Granny Ross

I’m sorry it’s been almost a week since I’ve posted here at Jonathan-Rogers.com. The first few days of idleness were intentional; they were my Thanksgiving break. But on Friday, the day after Thanksgiving, my grandmother died, and I spent the weekend offline and in Georgia until her funeral on Monday. My grandmother was a beautiful woman in every way and a joy to the end of her ninety-two years. In the picture to the left she was at least ninety. She had a dignity and grace that had nothing to do with her outward circumstances. In her honor, I wanted to tell a little story that says a lot about who she was and where she came from. My grandmother Evelyn was born 1918 in Pitts, Georgia, a tiny little town in Wilcox County. She was one of eight children in a loving and lively family that worked hard to scratch a living out of South Georgia’s sandy soil. There were two older brothers—Carl and Oliver—and then six beautiful girls: Leone, Aline, Irene, Judy, Evelyn, and Audrey. Evelyn was the one with flaming red hair—a slip of a girl with a ready smile and blue eyes that were quick and kind.

On Evelyn’s ninth birthday, her brothers—who had gone away to Florida to seek their fortune—sent her a little money for her birthday. She spent it on a correspondence course to learn to play the piano. This in spite of the fact that her family had no piano.
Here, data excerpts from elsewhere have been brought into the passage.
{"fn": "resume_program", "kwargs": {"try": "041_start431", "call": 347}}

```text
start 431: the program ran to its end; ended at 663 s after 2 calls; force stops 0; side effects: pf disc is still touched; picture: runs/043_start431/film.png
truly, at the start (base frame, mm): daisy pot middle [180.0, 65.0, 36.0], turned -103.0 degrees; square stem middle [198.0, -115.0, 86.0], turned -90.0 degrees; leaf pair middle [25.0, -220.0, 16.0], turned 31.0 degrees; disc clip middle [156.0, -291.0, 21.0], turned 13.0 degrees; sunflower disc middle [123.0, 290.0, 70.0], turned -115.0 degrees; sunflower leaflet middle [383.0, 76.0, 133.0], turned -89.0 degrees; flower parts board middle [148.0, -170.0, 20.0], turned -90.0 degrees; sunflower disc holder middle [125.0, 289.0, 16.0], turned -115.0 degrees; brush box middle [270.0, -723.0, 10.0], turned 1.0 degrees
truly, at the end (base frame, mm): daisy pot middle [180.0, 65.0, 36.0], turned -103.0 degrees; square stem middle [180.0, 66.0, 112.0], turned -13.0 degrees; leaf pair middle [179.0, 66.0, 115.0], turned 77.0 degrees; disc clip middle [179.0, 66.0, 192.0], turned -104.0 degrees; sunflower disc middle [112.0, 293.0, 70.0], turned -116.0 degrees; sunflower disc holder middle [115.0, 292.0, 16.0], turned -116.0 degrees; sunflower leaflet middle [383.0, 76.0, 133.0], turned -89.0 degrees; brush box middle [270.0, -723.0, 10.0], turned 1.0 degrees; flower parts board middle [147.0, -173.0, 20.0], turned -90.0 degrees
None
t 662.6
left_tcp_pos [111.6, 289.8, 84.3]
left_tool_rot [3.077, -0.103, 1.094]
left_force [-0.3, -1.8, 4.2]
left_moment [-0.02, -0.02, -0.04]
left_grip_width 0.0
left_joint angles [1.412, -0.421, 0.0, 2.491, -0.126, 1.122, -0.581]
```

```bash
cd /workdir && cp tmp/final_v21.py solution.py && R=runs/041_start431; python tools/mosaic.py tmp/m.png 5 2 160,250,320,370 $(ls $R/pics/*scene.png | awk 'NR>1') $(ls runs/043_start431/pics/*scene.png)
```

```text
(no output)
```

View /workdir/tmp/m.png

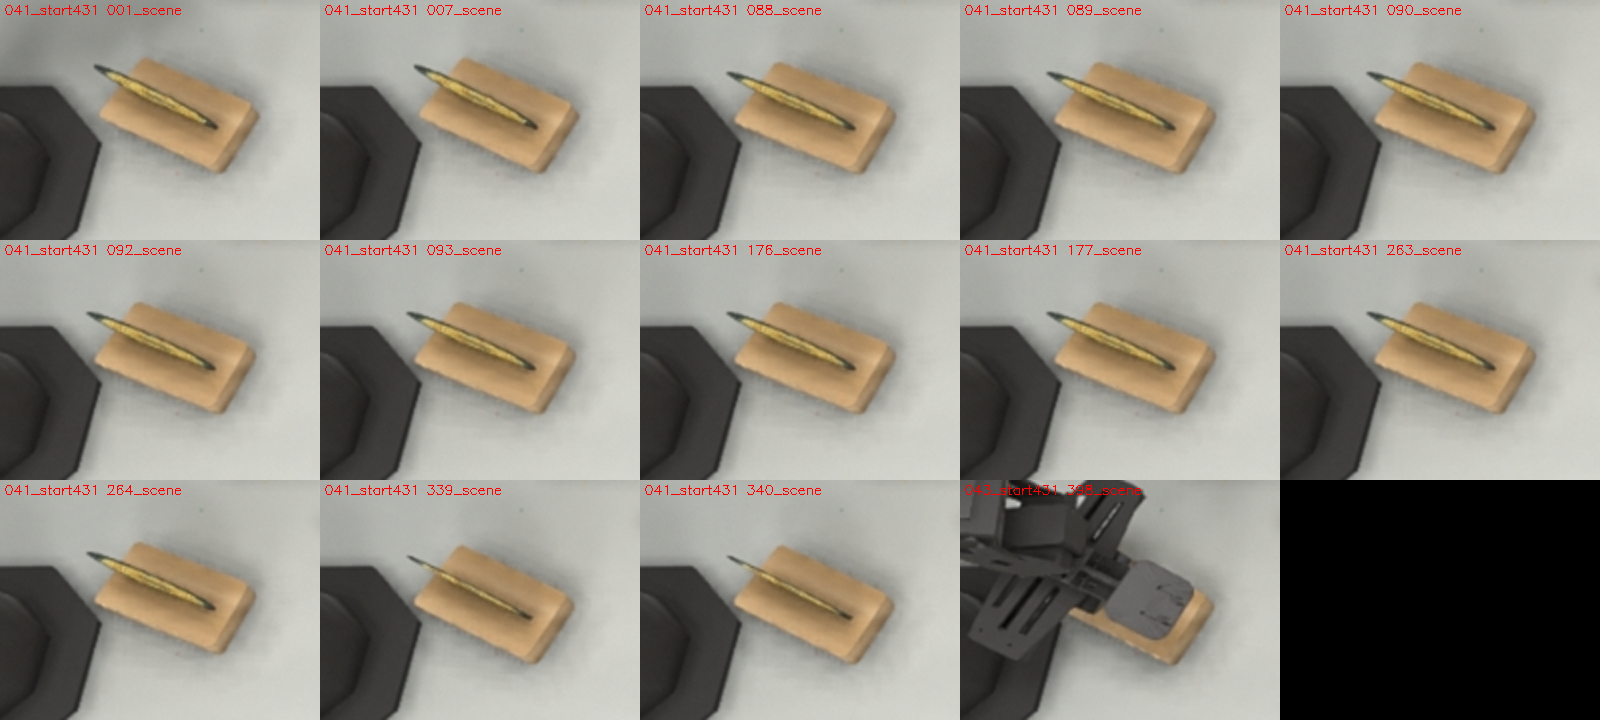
But Evelyn loved beauty, and she believed in things she couldn’t see as firmly as she believed in things she could.  When the correspondence course arrived in the mail, she found a plank and measured and marked the 88 keys of a piano—the white keys and the black keys containing every musical possibility there is, if only in the imagination of a little girl who heard music where others heard silence.

Every day she pounded away on that plank, as faithful to the work as any concert pianist. And every day she prayed that God would give her the gift of musicianship, that she might give the gift right back to him for his glory.

In time her father, seeing how hard his daughter had worked, figured out a way to buy a used piano on installments, and little Evelyn filled that dusty farmhouse with the hymns of the faith. She was never a great musician, but she was faithful to her promise. She gave her gift back to God, serving for many years as a church pianist.

9 Comments
  • Jan McTier
    1:06 PM, 30 November 2010

    What a legacy of love this dear lady leaves with all who knew her. We all think we were her favorite. Nancy is sure that she was the favorite child, and Betsy believes that she was. But then they both admit that Dan probably was. I know each grand and great-grand child was her favorite.
    When in her company,I felt like her favorite friend-she wrote on my last birthday card that I was her favorite “unpredictable” friend. All of the students who had her for a third grade teacher, including me, felt like the teacher’s pet. We all wanted to be the picture that was found in her Bible, but those two Carpenter brothers who turned out to be school superintendents held that honor!

    How can one lady have so many favorites? She had a gift for making everyone feel special. She took the commandment to love Jesus first and others next very seriously.

    I will remember her every time I hear Russell’s truck in the driveway at the end of the day. I will run put my lipstick on in her honor.

  • Jonathan Rogers
    2:09 PM, 30 November 2010

    Jan, my poor kids were very confused after the funeral yesterday. “So which side of the family are Jan and Roslyn and Sylvia on?” they wanted to know. I reckon everybody’s on Granny Ross’s side of the family.

  • Aaron Roughton
    4:32 PM, 30 November 2010

    Sorry for your loss Jonathan. What a wonderful story about a wonderful lady.

  • Jonathan Rogers
    4:54 PM, 30 November 2010

    Thanks, Aaron. It was definitely a loss, but we’ve had a lot to celebrate. After 27 years as a widow, my grandmother is a bride again.

  • gina
    5:44 PM, 30 November 2010

    What a beautiful lady! Thanks for sharing that sweet story. It’s hard to lose a grandparent…but lovely to be with family and to share memories like these.

  • Jonathan Rogers
    6:01 PM, 30 November 2010

    When I saw that picture of my grandmother, I thought of something Abe Lincoln (supposedly) said. He had decided not to appoint somebody who seemed qualified for the position. “I don’t like his face,” he said.”Surely you can’t hold a man responsible for his face,”said his adviser.
    Lincoln answered, “After the age of forty, every man is responsible for his face.”
    It’s no accident that my grandmother had so lovely a face like that at age ninety (nor was it good skin care). She earned that face.

  • Heather Ivester
    7:44 PM, 30 November 2010

    We were sorry to hear about your loss. What a beautiful story about your grandmother learning to play the piano on a plank of wood. I’m going to tell my daughters about it the next time they complain about not wanting to practice.

  • Mary Latta
    3:32 PM, 7 December 2010

    Jonathan… I missed this post ..just got to read it. OK….there is a wonderful, poignant, children’s, picture book waiting to emerge in that precious story…get busy!

  • Jonathan Rogers
    3:37 PM, 7 December 2010

    You know, Mary Latta, you’re right. It hadn’t occurred to me. Maybe I will get busy.